The first vehicle to be moved over land by steam power was demonstrated in Paris in 1769 by its inventor Nicholas Cugnot. It was an extraordinary looking object with three wheels and a huge boiler that hung over the solitary front wheel. It was a masterpiece of instability as it proved after a few tottering metres of movement when it tumbled over amidst much hissing of steam and showering of sparks. Monsieur Cugnot was not encouraged to continue with his experiment. James Watt himself contemplated a steam carriage, but his nervousness about the dangers of high-pressure steam prevented him from holding any trials. His bolder employee, William Murdock, was less reluctant and his model bowled che
erily down an English lane in 1784. The only acknowledgement he received was a prompt warning that any more tampering with such devices would see him out of a job. Matters had reached an impasse, but if the road engine was temporarily stymied, steam was beginning to find its place on the infant railway system of Britain.

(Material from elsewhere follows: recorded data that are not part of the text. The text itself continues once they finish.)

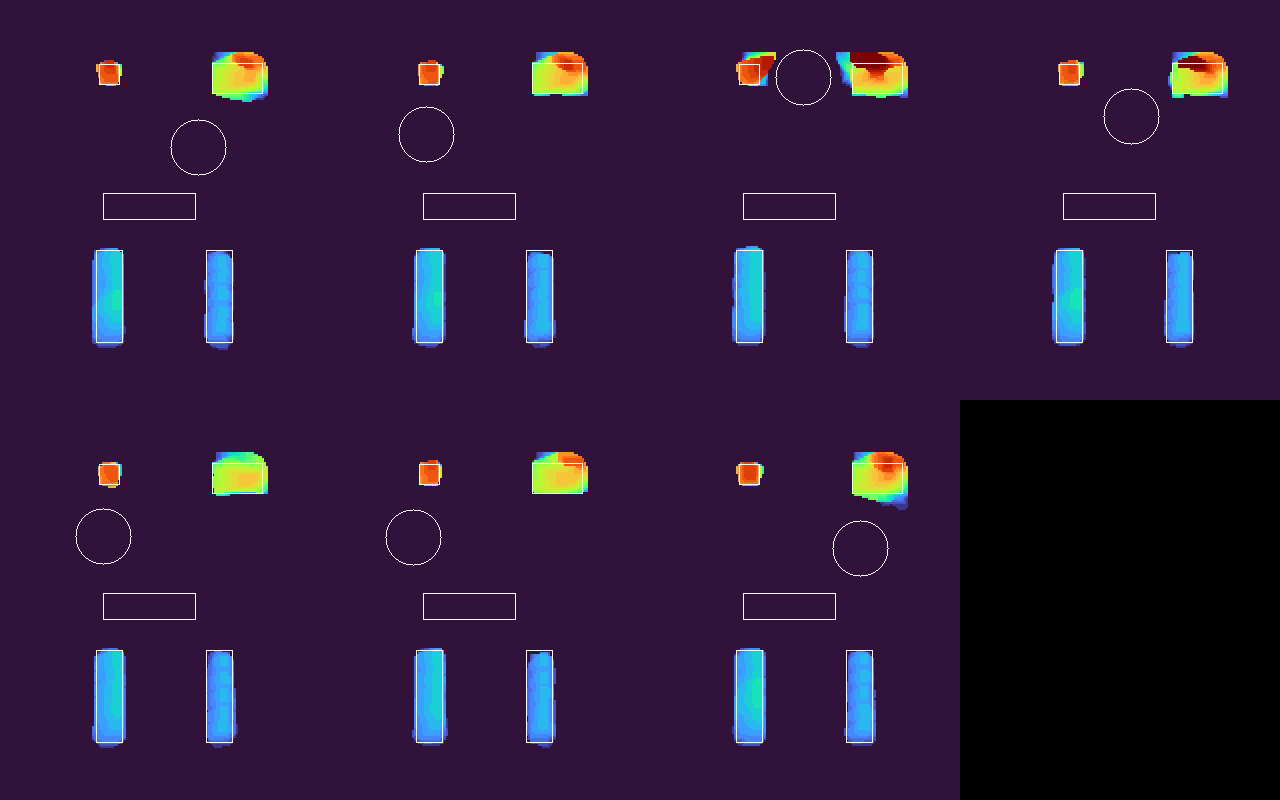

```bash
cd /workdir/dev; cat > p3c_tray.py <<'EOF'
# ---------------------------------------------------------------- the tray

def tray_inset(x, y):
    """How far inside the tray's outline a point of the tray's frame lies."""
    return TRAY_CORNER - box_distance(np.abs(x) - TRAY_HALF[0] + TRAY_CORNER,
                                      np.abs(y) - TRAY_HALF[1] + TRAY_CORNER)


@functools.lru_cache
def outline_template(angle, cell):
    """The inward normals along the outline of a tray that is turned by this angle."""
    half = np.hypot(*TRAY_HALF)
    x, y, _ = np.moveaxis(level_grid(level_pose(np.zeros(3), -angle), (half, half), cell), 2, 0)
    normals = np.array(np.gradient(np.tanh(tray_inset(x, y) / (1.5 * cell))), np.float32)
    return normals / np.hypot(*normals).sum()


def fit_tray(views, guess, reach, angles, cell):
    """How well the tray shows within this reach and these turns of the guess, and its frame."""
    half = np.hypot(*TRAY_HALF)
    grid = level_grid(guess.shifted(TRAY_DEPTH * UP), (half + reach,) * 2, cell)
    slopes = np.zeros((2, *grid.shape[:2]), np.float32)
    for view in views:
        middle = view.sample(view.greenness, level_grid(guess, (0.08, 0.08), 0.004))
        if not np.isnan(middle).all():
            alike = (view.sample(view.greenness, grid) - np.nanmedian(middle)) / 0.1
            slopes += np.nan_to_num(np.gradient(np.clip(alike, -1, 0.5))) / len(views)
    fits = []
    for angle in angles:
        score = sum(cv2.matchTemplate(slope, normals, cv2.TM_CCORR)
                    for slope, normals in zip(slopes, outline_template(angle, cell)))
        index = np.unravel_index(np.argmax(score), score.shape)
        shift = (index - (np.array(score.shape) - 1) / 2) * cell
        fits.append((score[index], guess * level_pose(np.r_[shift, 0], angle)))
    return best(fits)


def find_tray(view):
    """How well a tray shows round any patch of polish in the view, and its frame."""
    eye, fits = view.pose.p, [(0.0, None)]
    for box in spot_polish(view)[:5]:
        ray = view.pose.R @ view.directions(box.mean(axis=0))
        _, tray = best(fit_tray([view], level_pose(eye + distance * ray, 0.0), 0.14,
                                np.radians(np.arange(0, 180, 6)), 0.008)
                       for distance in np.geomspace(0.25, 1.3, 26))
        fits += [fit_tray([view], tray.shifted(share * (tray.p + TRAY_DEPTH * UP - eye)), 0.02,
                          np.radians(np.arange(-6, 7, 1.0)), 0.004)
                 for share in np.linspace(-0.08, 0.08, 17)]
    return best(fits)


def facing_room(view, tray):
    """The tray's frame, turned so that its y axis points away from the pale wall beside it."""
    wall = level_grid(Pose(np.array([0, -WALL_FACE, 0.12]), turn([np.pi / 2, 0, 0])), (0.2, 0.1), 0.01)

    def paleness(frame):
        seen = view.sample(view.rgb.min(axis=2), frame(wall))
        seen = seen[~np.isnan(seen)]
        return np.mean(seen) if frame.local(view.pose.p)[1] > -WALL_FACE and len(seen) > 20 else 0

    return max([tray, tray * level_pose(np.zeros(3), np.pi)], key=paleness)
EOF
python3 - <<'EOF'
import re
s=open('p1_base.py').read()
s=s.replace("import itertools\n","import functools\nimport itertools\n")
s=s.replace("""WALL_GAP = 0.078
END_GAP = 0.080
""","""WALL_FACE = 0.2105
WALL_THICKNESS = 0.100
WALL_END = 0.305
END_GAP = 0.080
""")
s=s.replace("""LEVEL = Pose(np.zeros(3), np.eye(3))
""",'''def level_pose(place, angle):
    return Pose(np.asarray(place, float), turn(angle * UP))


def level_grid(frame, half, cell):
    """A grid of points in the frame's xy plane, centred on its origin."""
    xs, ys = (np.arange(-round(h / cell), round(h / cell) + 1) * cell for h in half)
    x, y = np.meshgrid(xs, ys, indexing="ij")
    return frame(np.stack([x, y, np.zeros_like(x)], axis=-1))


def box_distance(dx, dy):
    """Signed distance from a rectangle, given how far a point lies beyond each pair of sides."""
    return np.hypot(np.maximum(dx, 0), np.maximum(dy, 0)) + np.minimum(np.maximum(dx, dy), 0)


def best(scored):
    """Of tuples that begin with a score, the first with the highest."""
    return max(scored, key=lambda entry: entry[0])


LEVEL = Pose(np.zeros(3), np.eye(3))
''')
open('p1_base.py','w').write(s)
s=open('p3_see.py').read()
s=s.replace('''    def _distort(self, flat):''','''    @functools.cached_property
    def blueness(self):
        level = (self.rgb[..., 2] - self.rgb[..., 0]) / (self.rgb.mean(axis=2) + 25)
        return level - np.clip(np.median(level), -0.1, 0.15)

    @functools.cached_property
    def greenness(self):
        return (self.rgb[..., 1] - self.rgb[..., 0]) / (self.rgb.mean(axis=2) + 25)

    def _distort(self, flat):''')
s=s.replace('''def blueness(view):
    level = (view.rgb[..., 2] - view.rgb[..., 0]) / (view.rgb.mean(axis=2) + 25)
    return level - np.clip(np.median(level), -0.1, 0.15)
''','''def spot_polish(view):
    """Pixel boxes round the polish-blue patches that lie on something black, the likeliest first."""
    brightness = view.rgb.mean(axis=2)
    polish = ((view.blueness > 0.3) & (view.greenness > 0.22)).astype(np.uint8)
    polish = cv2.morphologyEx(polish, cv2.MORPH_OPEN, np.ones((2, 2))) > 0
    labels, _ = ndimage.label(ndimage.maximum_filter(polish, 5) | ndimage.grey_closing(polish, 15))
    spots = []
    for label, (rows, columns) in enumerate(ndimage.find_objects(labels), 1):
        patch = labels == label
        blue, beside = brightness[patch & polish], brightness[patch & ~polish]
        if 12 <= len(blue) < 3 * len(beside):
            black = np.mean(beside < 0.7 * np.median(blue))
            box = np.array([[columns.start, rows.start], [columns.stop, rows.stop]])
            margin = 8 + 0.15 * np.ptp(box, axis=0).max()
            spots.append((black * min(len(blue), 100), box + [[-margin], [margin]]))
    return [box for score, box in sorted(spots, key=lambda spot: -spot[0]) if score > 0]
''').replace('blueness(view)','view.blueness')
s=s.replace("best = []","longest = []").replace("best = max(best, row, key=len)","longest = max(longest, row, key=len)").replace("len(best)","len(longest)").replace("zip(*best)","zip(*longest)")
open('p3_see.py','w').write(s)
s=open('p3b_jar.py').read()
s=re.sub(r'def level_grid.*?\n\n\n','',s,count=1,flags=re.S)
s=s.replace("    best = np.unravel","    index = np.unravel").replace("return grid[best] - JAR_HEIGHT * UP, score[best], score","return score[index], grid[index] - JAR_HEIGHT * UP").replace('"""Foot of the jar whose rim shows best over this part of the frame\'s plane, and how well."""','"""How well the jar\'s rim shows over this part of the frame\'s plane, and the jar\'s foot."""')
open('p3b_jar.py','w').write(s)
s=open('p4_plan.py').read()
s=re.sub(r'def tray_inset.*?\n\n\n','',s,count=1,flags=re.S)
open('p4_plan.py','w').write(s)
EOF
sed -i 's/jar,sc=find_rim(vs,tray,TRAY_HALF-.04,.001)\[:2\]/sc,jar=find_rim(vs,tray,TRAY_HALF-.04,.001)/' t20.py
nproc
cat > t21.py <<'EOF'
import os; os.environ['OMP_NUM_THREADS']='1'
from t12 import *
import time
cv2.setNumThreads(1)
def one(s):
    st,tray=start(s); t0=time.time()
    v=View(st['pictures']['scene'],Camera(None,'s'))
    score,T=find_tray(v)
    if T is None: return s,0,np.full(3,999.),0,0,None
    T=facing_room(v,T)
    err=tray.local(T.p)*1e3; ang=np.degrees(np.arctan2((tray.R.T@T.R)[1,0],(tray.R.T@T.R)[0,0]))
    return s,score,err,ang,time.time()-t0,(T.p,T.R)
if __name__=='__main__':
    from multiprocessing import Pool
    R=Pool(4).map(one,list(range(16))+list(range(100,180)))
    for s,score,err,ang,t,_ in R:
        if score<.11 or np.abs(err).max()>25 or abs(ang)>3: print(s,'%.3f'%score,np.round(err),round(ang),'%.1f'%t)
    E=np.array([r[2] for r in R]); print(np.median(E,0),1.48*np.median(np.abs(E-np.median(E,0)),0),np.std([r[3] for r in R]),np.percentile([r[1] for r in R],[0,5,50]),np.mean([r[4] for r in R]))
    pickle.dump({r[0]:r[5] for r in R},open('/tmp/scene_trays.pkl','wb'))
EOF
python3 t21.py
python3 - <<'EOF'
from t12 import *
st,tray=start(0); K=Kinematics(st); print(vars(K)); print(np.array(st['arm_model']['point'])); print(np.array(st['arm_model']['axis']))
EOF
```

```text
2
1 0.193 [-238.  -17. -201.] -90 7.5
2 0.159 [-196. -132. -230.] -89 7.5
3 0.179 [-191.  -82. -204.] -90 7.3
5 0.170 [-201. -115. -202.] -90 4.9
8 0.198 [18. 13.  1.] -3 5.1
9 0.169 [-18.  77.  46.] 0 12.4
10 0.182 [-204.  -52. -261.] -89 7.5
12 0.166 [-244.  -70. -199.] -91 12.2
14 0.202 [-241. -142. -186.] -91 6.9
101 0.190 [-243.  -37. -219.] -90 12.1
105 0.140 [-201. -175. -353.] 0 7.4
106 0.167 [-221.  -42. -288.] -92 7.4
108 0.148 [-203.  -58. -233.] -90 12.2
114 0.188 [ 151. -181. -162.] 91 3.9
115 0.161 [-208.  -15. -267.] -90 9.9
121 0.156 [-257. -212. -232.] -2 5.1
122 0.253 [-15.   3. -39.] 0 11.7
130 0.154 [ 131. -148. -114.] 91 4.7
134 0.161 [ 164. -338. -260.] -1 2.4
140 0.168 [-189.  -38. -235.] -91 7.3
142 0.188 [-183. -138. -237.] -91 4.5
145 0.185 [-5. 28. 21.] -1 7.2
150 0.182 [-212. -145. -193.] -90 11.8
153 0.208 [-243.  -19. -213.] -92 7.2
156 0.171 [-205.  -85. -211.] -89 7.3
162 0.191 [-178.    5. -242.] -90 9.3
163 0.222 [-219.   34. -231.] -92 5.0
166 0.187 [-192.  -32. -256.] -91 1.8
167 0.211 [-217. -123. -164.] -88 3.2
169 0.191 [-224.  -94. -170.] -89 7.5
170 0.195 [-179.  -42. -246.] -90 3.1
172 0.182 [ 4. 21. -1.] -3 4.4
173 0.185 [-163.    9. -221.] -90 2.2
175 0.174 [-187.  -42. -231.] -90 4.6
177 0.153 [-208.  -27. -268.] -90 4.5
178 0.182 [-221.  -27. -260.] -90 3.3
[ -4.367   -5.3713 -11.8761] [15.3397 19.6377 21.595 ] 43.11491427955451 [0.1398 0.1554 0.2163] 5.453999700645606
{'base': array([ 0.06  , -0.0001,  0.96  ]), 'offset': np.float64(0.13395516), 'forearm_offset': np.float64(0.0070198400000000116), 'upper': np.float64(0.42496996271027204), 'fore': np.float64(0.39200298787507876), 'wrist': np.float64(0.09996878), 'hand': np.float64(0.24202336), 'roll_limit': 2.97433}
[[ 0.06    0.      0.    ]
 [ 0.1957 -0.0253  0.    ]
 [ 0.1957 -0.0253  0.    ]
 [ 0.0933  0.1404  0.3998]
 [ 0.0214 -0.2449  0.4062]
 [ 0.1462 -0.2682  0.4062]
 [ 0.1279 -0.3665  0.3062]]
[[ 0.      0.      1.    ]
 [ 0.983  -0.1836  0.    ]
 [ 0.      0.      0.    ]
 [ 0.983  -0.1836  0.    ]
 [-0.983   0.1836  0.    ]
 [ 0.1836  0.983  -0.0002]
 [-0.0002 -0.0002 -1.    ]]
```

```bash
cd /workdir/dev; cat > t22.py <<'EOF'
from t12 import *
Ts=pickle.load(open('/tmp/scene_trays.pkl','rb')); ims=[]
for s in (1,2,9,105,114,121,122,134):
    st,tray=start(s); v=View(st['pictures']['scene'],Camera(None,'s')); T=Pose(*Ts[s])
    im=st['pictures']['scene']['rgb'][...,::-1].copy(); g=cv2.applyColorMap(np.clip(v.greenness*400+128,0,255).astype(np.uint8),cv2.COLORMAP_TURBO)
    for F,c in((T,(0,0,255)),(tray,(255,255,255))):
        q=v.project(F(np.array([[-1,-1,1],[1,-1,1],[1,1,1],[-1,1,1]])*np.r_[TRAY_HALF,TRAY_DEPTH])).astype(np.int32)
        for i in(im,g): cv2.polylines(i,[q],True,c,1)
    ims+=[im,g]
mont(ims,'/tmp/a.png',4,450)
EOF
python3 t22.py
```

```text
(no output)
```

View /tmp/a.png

The tramways serving the canals often included quite steep inclines on which the descent was controlled by a brake-man, in theory at least. The Duke of Rutland visited South Wales in the first decade of the nineteenth century and described the system he found at work on the tramway linking the Brecon and Abergavenny Canal to a local iron works.
This rail-road is adapted to the size of the waggons, or carts, which convey the coal to the canal. On each side is an iron groove, which extends the whole length of the road, and on which the wheels (four or six in number) run. They are so contrived as to run downwards the whole way (sometimes for the extent of some miles) from the works; so that when laden, they require no horses to draw them down. Indeed they acquire so great a degree of velocity in their descent, that a man is forced to walk or run behind the cart, with a kind of rudder or pole affixed to the hind-wheel, which he locks up when it proceeds too fast. Should this pole break (which it sometimes does) the waggon flies away, and overturns everything it meets. Of course, any one who is coming up the road, is in imminent danger, unless he can by any means get out of the way; which is very difficult, as the road is narrow, and runs along a precipice. Last year, Mr. Frere, the proprietor of the iron works, was returning from London, and going along the rail-road in a post-chaise, when about a hundred yards from him, he saw one of those waggons coming down upon him with astonishing velocity. He could not possibly get out of the way, and must have been crushed to pieces, if fortunately the waggon had not broken over the iron groove, which had hitherto kept it in the track, and run forcibly up an ash-tree by the side of the road, in the branches of which it literally stuck, and thus saved him from immediate destruction.